I posted the other night about my difficulties with Adobe’s iPhone packager for Flash, the program that lets you convert a Flash app into an iPhone app. I’ve managed to track down at least one of the issues that’s been eluding me, but it’s a doozy.
If I name an embedded bitmap resource “sprBatteries,” the app hangs at startup on the iPhone.
I can name it “sprDryCells” or “sprBatteriesX,” and it works fine. I can replace the resource PNG with a PNG I know works elsewhere, but if I name it “sprBatteries,” the app hangs. The app runs fine on my desktop. I believe (although I haven’t done systematic testing to confirm) that it works on the iPhone if I compile it as a simple AS3 app using the Flex compiler instead of compiling it as an AIR app. The resource variable name doesn’t collide with any others in the project.
If you’re not a programmer, let me explain that this behavior is bizarre. Variable names are totally arbitrary. As long as you don’t use any prohibited characters, you can name a variable anything you want. A college friend of mine liked to call his loop iterators “taco.” Many languages/compilers won’t even bother remembering the variable names once the source code is turned into a program. Flash happens to record theirs in the compiled SWF for various reasons, but there’s no sensible reason why “sprBatteries” should be treated differently than “sprBatteriesX.”
I give up on AIR for iPhone unless someone can get me a solution. I’ll see if I can get this running in simple AS3 without any hardware APIs, but it’s unlikely that my final product will contain any accelerometer input (for example). This is frustrating, and I’ve spend a total of over 12 hours fighting with this thing. Adobe hasn’t represented this as a finished product, and rightfully so. In its current form (and assuming I haven’t overlooked something simple), the Packager for iPhone is not ready for use in serious AIR development.
That reminds me of some of the issues I had with Construct; problems that simply made no sense at all, that followed no logical patterns and could thus not really be fixed. It’s a recipe for madness, and it might be wise to work on something else instead.
Hope you submitted a bug report ;)
I would love to, but I can’t seem to find a bug reporting form for Adobe Labs products. I left a topic on their forum, though.
Honestly, though, Adobe’s one of those companies that doesn’t respond to bug reports, which makes me very reluctant to give them any.
I once encountered a situation where the text inside a comment could cause a build to fail, in a plain Flex project. (Not Air.) :P
Adobe responds to bug reports. They just have turnaround times which are so long as to be useless. Some examples:
https://bugs.adobe.com/jira/browse/SDK-19020
https://bugs.adobe.com/jira/browse/SDK-19169
https://bugs.adobe.com/jira/browse/SDK-21596
Granted, none of those are showstopper we’re-all-gonna-die bugs, but I don’t think it’s asking too much for a company of Adobe’s resources to devote enough time to merely triage issues in one of their flagship products such that said triage does not take anywhere from 28 days to 6 months. (Or, if they are doing triage quickly, they could at least keep the bug reporter informed. Like other decent open source projects do.)

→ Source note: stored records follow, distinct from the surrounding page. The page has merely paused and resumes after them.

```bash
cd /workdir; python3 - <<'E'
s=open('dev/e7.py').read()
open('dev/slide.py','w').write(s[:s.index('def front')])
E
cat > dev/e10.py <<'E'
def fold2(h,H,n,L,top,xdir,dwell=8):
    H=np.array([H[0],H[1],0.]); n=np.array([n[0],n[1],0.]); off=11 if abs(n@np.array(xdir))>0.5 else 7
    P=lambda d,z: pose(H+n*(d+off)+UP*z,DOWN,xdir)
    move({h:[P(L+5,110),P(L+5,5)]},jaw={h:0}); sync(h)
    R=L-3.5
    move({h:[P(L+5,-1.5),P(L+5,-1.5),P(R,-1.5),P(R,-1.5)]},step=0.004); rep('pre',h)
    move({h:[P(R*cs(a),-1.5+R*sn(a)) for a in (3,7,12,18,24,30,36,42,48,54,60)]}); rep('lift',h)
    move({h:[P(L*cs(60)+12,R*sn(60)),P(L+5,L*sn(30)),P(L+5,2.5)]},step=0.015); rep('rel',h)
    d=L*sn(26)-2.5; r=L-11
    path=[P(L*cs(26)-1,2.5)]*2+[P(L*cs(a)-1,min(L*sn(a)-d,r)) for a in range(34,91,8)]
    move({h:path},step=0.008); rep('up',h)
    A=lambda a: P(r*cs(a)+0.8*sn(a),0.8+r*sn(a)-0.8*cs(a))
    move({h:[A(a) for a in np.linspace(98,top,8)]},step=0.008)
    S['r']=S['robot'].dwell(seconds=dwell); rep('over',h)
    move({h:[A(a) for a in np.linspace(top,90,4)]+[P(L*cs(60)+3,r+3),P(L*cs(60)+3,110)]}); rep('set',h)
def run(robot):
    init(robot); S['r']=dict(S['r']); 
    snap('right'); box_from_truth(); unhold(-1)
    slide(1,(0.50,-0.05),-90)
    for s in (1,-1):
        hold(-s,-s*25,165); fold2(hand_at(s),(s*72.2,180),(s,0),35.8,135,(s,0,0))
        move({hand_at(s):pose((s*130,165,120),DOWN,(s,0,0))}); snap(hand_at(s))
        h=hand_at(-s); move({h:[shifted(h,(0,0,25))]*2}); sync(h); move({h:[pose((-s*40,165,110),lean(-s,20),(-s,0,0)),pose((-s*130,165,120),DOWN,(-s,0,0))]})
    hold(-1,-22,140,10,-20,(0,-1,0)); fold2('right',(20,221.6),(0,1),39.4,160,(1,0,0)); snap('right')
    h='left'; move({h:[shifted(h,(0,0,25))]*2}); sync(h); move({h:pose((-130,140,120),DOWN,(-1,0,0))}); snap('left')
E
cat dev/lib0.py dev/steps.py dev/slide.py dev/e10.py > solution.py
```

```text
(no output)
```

Anyway, just to prevent this comment from being entirely an Adobe rant — have you tried replicating this behavior in a new project? Doing so would lessen the possibility that it is in fact the variable name causing problems (which, yes, is bizarre) and would increase the likelihood that that particular name plus some other circumstances (sorry I can’t say what they might be) is triggering an erroneous build.
I see; thanks. I was basing my assumption on a page where Adobe stated that they did not have a policy of responding to bug reports. I was also entirely unable to find the bug tracker you linked me to on my own. Bad website design, I suppose.
I haven’t tried replicating the behavior; what I need the tool for is this specific large project, and I’ll be adding a lot more (legacy code!) to it. Something I glossed over above is that there are three different embeds that seem to be causing the same problem. I could do more investigation, but I’m burned out on this task for now.
All of the names which you say work have exactly two capital letters. All of those which you say do not work have exactly one. Does this pattern extend?
Unfortunately not. There are many examples of working variable names with one, two, and three capital letters.
Have just discovered same type of behaviour with class spark.effects.animation.MotionPath
If I use it — blank white/black screen. I thought there’s something inside it, so I created my own one with the same name and package and compiled this one instead Flex Framework’s ones — same thing. So that’s only the name.
Have you found a place where to submit it? Even though they ignore everything & everybody…
No luck on finding an explanation for this so far, I’m afraid. Let me know if you figure out what’s going on!